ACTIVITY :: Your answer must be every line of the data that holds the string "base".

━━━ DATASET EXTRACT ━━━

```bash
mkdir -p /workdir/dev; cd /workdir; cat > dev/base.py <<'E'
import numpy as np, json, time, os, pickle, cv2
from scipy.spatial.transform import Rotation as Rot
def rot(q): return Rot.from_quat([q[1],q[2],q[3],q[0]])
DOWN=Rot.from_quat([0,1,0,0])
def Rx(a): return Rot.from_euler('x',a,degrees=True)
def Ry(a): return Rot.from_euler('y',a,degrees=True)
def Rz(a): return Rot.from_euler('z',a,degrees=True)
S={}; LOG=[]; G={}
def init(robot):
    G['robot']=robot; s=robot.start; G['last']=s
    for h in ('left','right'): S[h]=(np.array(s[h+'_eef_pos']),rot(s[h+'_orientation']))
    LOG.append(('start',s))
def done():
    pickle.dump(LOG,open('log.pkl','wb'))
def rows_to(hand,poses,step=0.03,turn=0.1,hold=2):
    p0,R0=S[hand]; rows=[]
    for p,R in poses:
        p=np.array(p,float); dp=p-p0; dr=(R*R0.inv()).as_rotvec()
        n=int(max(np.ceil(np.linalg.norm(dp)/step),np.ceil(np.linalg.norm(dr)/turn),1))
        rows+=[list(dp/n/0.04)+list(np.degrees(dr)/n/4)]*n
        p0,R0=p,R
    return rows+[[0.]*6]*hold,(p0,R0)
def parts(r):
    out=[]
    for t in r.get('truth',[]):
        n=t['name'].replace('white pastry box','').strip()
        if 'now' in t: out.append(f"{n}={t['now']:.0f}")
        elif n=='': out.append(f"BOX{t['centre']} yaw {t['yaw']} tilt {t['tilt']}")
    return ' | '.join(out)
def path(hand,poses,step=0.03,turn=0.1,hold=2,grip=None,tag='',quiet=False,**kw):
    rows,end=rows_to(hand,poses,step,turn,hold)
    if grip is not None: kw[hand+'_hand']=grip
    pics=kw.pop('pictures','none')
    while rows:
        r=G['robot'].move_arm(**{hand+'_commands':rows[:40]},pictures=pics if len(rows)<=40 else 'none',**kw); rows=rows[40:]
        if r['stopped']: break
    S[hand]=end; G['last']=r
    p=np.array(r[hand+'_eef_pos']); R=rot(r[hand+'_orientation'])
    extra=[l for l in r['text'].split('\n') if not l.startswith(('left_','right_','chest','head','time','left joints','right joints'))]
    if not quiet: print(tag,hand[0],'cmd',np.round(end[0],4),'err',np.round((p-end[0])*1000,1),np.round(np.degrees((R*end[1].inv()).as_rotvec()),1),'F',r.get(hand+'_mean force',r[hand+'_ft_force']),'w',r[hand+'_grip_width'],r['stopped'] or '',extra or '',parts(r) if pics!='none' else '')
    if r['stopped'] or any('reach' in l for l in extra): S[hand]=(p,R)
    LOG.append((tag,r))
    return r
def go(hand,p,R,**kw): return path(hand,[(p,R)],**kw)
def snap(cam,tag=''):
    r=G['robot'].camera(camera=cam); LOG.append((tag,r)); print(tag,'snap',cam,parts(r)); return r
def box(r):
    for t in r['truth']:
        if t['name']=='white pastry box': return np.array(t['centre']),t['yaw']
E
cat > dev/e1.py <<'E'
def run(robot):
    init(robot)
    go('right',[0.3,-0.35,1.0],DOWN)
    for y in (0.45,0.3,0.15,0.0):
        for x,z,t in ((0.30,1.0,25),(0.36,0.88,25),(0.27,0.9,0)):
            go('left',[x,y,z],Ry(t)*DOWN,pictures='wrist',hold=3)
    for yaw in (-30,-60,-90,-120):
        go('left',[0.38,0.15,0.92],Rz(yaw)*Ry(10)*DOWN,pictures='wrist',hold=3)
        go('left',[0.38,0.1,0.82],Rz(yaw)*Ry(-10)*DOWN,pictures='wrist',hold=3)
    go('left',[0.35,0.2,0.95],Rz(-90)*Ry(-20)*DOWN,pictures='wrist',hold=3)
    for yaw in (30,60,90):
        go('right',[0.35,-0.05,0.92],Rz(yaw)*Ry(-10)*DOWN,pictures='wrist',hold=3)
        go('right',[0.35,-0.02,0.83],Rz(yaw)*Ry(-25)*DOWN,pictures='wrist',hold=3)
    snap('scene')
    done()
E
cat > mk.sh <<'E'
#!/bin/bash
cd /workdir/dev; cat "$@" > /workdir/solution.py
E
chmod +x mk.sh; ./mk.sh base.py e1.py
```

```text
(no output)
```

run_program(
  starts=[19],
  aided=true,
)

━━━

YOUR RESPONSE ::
mkdir -p /workdir/dev; cd /workdir; cat > dev/base.py <<'E'
chmod +x mk.sh; ./mk.sh base.py e1.py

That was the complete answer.